The Fed seems to be giving up on a key driver of the economy

Federal Reserve Chairman Janet Yellen speaks during a news conference after a two-day Federal Open Markets Committee (FOMC) policy meeting in Washington, U.S., September 20, 2017. REUTERS/Joshua Roberts Federal Reserve Chairman Janet Yellen speaks during a news conference after a two-day Federal Open Markets Committee (FOMC) policy meeting in WashingtonThomson Reuters

  • Federal Reserve officials are pinning their interest rate hikes on recent job market strength, with the unemployment rate at a 17-year low of 4.1%.
  • However, signs of weakness in the economy remain, including an inflation rate that continues to undershoot the Fed’s target.
  • Wage growth has remained meager, so the Fed’s ongoing monetary tightening signals a lack of desire to see a further pick up.

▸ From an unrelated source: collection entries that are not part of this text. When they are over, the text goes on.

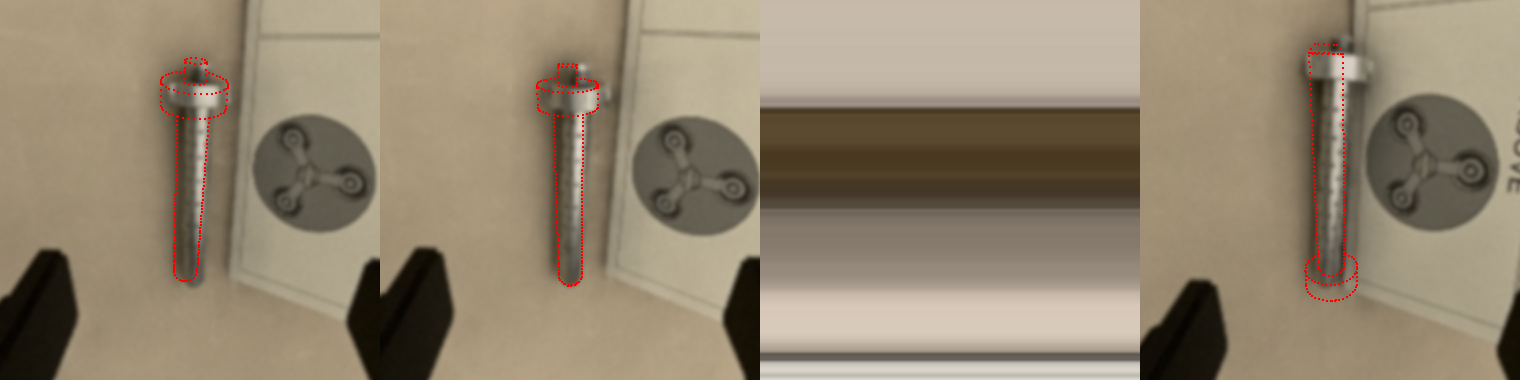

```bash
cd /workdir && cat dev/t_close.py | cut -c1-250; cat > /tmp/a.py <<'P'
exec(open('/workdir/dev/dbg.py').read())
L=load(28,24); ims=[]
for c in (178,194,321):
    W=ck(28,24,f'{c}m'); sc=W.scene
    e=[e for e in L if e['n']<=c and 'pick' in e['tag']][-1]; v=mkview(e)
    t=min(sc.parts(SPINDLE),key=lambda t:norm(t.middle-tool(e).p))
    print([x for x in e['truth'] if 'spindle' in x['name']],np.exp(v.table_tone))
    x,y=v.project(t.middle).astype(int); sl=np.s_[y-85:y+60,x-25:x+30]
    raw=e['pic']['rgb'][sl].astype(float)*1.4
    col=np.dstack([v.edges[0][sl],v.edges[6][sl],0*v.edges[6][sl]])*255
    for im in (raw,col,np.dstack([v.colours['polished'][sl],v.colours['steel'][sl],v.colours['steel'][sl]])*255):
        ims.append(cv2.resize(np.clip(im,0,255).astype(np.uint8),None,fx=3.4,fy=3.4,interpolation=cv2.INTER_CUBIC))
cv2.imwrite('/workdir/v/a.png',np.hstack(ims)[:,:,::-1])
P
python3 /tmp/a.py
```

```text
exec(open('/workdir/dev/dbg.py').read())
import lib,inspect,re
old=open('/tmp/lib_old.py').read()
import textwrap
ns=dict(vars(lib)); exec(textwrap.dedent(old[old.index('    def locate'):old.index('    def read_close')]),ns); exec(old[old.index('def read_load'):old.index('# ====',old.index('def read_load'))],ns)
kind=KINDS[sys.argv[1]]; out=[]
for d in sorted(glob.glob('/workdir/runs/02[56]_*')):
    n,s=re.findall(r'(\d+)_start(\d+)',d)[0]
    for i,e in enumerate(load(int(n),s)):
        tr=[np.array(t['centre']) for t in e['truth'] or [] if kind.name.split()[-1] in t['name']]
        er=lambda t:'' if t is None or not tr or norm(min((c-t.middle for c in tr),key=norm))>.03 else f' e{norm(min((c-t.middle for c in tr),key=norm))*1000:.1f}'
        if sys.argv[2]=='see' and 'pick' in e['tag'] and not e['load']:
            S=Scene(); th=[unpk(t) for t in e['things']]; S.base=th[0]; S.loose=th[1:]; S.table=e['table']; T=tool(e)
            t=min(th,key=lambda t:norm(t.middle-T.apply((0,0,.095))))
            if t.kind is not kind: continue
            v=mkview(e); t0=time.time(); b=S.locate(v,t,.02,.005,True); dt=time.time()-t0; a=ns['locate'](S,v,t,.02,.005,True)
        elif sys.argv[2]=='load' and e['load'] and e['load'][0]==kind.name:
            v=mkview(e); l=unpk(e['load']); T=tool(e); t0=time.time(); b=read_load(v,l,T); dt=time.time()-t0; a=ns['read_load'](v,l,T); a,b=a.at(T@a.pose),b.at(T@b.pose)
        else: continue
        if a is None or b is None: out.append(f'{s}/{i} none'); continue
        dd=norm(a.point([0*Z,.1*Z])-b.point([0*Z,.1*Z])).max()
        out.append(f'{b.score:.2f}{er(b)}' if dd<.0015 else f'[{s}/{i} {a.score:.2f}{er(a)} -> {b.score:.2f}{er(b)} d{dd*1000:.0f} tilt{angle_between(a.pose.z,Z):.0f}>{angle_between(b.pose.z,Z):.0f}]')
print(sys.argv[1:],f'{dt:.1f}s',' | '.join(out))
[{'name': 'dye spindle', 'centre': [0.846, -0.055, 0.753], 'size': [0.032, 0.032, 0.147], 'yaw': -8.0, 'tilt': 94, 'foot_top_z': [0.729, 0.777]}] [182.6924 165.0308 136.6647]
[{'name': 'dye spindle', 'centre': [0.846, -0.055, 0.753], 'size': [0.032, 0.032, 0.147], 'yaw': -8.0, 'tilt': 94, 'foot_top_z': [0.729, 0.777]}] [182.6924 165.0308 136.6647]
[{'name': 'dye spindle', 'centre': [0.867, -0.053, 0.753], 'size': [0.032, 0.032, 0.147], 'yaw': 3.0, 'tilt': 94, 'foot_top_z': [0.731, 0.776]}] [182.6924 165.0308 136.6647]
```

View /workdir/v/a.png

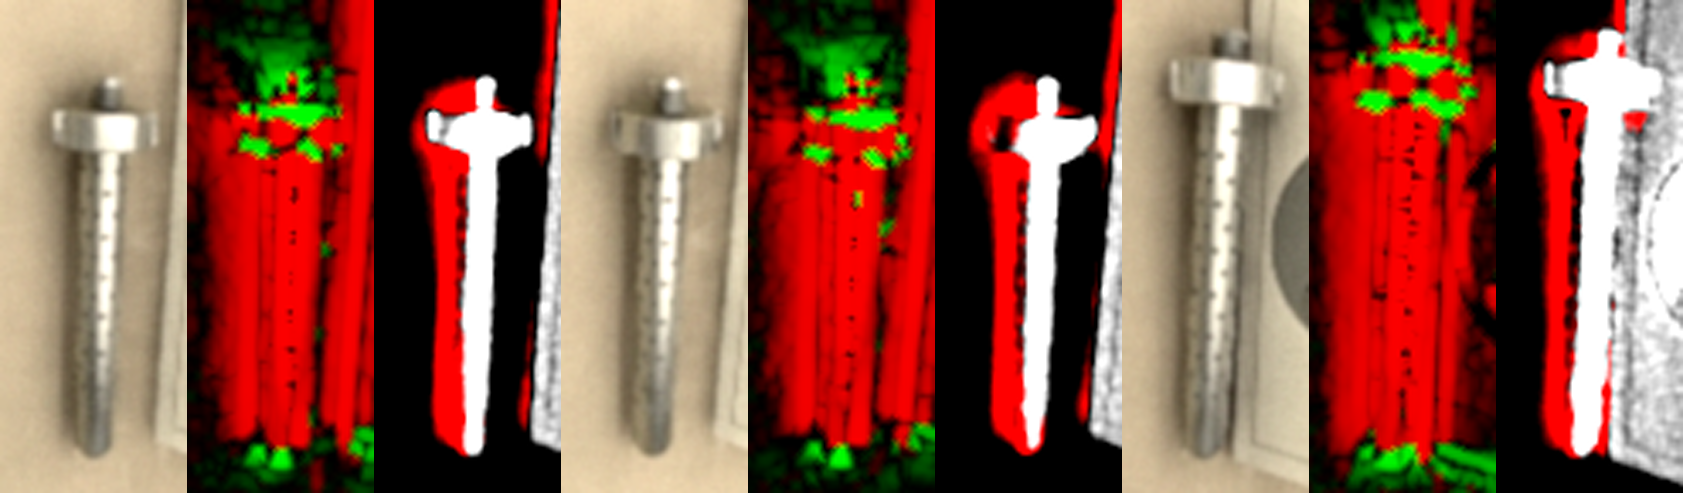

For Federal Reserve officials, the whole point of keeping interest rates low for a prolonged period was to get the US economy on a solid footing where unemployment was low and wages could begin to climb.

So with inflation still chronically below the Fed’s target and wage growth continuing to disappoint, coming in at a tepid 2.5% annual reading at last brush, why are central bank officials so keen to continue raising interest rates, as they are widely expected to do this week?

One key reason, albeit a misguided one, is the sense that Fed officials would be out of tools if another downturn were to hit the economy. That means the Fed should get rates up now in order to be able to cut them later — even if it risks slowing economic activity in the short run.

But this argument doesn’t make sense, and has been debunked as wrong-headed by top economists, including former Fed Chairman Ben Bernanke.

Another potential argument is that the Fed needs to act preemptively, because inflation is likely to be right around the corner with the jobless rate this low. Except that theory has proven wrong time and again, year after year.

“When the Fed says they are just about to the 2% target or that they are afraid of rapid inflation, many look at the forecasts from each of the last 32 quarters and say, ‘Didn’t you say that five, four, three, two years, even one year ago, too?'” said Austan Goolsbee, President Barack Obama’s former top economic adviser and a University of Chicago professor.

Maybe something else entirely is going on. Perhaps Fed officials aren’t so keen to see wages rise after all. That seems to be the interpretation of Paul Mortimer-Lee, economist at BNP Paribas.

Despite the strength in the labor market, the November employment report highlighted that faster wage growth is struggling to come through,” he wrote in a research note.

“With the Fed signaling a desire to raise rates in December, and in our opinion focusing more on economic activity than inflation, we think the softness in wages is unlikely to shift the Fed off its current course.”

Wage growth is an especially thorny issue because median wages have been stagnant for several decades, causing a deteriorating standard of living for millions of middle- and low-income Americans.

For an economy that garners more than two-thirds of its activity from consumer spending, stifling wage growth could be actively detrimental to a longer-term recovery, including by forcing consumers to rely increasingly on dangerous loads of debt.